- Born: 29 March 1933 Delhi, British Raj
- Died: 14 March 2022 (aged 88) Chennai, Tamil Nadu, India
- Education: Delhi University Cambridge University
- Occupation: Educationist
- Spouse: M. S. Swaminathan ​(m. 1955)​
- Children: Three; including Soumya

= Mina Swaminathan =

Indian educationist (1933–2022)

Mina Swaminathan (29 March 1933 – 14 March 2022) was an Indian educationist in the field of pre-school education. As a teacher at St. Thomas's School, New Delhi, she developed methods using drama in education and language learning, both inside and outside the classroom.
 In children's drama, she developed techniques for creative improvisation, and in writing and production of documentary mime plays. Meena Swaminathan was married to Indian Agricultural Scientist, and "Father of Green Revolution" M.S. Swaminathan, whom she met in 1951 while they were both studying at Cambridge.

== Early life ==
Swaminathan was born on 29 March 1933 to Mathuram and Subrahmanya Bhoothalingam. Her mother was a novelist and playwright who wrote in Tamil and English under the penname Krithika, while her father was an Indian civil servant and economist.

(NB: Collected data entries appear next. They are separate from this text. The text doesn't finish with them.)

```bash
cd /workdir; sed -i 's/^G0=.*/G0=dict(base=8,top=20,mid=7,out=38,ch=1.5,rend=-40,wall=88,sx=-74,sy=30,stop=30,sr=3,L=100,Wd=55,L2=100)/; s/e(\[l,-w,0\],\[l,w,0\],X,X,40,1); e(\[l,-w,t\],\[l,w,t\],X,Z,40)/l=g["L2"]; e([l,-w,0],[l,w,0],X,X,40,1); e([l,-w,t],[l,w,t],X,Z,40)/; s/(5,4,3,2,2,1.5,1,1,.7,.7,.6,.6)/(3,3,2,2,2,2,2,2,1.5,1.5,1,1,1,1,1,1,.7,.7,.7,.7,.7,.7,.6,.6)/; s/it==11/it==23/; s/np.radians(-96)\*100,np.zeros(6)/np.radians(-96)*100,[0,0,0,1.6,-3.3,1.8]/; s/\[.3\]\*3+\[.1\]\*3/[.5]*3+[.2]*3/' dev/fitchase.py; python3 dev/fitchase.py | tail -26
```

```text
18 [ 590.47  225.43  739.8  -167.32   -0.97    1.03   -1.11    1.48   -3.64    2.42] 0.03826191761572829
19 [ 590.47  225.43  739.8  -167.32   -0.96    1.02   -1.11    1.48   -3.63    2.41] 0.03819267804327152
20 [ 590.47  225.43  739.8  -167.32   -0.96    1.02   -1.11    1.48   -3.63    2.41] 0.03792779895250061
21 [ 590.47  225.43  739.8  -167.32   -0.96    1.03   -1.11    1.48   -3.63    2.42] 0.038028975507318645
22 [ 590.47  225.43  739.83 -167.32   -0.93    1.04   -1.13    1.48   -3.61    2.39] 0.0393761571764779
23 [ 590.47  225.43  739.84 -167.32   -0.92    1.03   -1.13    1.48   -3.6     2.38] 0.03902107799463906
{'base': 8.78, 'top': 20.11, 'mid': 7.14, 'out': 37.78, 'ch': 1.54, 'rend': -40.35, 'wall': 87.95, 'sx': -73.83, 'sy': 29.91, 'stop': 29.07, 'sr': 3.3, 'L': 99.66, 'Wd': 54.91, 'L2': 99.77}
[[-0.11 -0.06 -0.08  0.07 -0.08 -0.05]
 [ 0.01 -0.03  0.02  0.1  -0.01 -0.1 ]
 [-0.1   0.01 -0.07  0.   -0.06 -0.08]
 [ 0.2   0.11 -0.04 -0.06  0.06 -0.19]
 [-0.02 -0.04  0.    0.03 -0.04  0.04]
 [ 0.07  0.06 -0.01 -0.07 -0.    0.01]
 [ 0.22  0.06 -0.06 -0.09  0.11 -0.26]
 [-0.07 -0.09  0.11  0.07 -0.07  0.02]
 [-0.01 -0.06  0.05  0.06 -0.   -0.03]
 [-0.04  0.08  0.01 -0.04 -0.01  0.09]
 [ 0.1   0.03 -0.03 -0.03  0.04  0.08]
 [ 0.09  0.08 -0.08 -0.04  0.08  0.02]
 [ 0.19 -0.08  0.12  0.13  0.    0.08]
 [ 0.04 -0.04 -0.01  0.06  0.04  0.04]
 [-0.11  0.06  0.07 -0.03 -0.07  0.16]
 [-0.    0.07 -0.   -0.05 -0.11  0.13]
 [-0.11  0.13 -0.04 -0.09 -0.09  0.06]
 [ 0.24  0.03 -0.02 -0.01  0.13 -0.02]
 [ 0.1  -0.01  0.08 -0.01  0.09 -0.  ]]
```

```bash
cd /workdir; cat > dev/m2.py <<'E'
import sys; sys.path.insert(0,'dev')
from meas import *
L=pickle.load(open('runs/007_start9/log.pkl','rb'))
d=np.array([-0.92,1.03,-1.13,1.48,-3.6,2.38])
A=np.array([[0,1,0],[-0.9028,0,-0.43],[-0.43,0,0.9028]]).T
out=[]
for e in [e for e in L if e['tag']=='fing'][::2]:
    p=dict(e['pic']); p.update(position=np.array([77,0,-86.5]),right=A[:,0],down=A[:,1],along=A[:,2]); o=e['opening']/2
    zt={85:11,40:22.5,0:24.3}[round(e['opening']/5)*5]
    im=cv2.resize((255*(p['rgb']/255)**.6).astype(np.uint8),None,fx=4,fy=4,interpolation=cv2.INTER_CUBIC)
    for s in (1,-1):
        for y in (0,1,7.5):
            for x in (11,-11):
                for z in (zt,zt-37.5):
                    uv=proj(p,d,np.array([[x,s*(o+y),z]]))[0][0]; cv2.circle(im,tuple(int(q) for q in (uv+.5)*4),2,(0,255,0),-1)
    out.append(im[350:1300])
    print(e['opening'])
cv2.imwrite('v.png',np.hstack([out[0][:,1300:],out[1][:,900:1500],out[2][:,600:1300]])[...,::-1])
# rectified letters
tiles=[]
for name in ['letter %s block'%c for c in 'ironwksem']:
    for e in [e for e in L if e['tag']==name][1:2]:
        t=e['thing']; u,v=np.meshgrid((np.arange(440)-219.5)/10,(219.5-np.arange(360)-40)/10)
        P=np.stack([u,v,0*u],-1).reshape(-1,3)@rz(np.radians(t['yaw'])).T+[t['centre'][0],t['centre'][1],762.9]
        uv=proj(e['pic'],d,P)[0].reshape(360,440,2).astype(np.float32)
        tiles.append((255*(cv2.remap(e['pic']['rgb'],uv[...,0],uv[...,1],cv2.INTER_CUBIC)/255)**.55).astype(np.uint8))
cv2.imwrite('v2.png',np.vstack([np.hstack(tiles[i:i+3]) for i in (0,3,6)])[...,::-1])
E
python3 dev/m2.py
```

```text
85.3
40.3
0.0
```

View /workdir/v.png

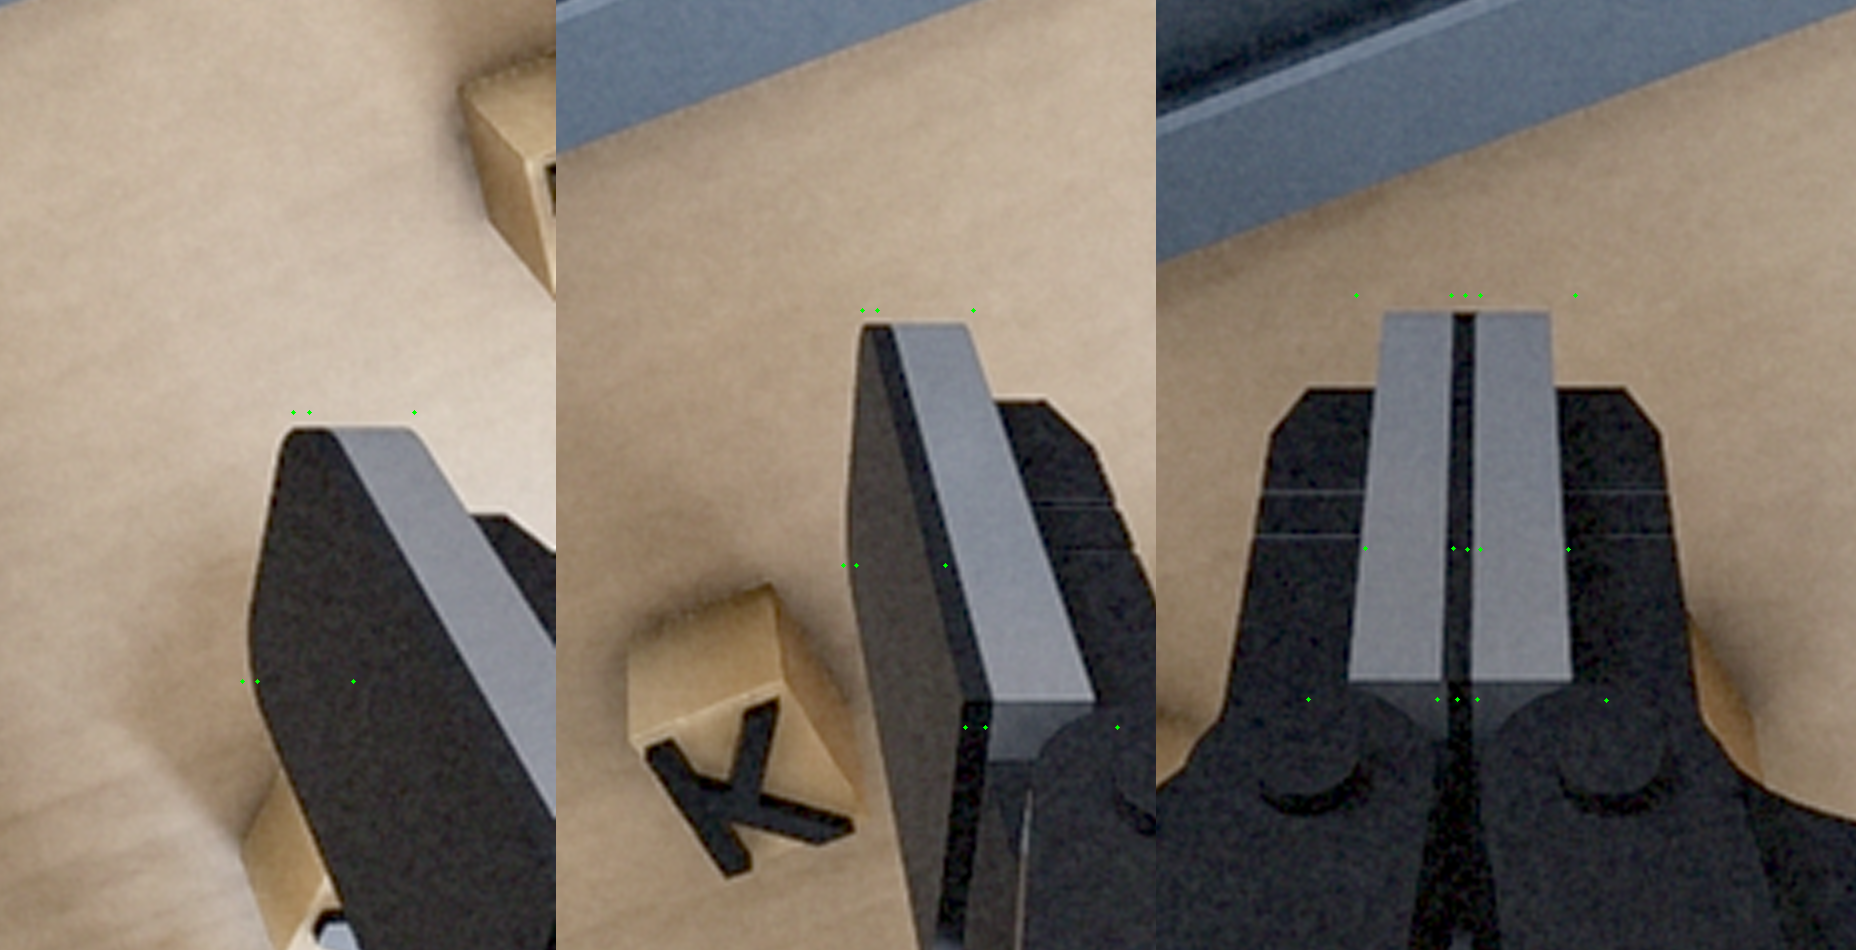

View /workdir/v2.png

She earned her B.A.(Hons) in 1951 from Delhi University and B.A.(Hons) in 1953, Cambridge University. Her M.A.(English) in 1958 from Panjab University, earned her B.Ed. in 1956 from Central Institute of Education. She earned her M.A.(Cantab) in 1961 Economics from Cambridge University.

==Career==
Swaminathan was an educator who focused on early childhood education and gender and development studies. She was the chairman of the committee that studied development of the pre-school child that was set up by the Indian Central Advisory Board of Education in 1970. The committee's recommendations became the basis for Integrated Child Development Services (ICDS), a program that targeted interventions in early childhood care and development.

Swaminathan was a consultant to UNESCO on early childhood care and education, as well as to UNICEF when she undertook assignments in Vietnam and Kampuchea. She was Secretary and later President of the Indian Association for Pre-school Education, as well as Editor of its journal, and a Member of the Central Advisory Board of Education (CABE). She was also part of the board of trustees in the non-profit M. S. Swaminathan Research Foundation (MSSRF) based in Chennai, Tamil Nadu.

She also focused her efforts on studying gender equality as an activist and also as a founding member of the Centre for Women's Development Studies, a woman and gender development organization, in 1980. She served as the center's vice-chairperson from 1987 through 1993. Her research focus included gender equality, women farmers' rights, rural poverty and its impact on women in rural communities, in addition to early childhood growth and education.

Swaminathan was the author of several books on the subject of drama and child development and contributed articles to leading publications. Her publications included manuals for teachers and day care workers on care and education of children below six, a study of day care for poor working women in India. She was a recipient of the Homi Bhabha fellowship in 1973.

== Select works ==

- Swaminathan, Mina (1991). "Child Care Services in Tamil Nadu"
- Swaminathan, Mina (1993). "Breast-Feeding and Working Mothers: Laws and Policies on Maternity and Child Care"
- Swaminathan, Mina (1993). "Breast-Feeding and Working Mothers"
- Swaminathan, Mina (1995). "A 'Miracle' Really, but Not Divine"
- Swaminathan, Mina (1996). "Innovative Child Care Programmes in India"
- Swaminathan, Mina (1997). "Gender and Agricultural Workers"
- Swaminathan, Mina (2003). "Training for Child Care and Education Workers in India"
- Swaminathan, Mina (2009). "Sixth Pay Commission: Class and Gender Bias"

==Personal life==
Swaminathan was married to Indian agricultural scientist, M.S. Swaminathan, whom she met in 1951 while they were both studying at Cambridge. She was studying economics at Newnham College while he was pursuing his PhD at the school of agriculture in the same university. The couple married in 1955 after their return to India. They lived in Chennai, Tamil Nadu, and had three daughters and five grandchildren. Their daughters include, Dr. Soumya Swaminathan, the Chief Scientist at WHO, Dr. Madhura Swaminathan, Professor of Economics at the Indian Statistical Institute, Bangalore and Nitya Rao, a Senior Lecturer in Gender Analysis and Development at the University of East Anglia.

Swaminathan died from natural causes at her home in Teynampet, Chennai on 14 March 2022, at the age of 88.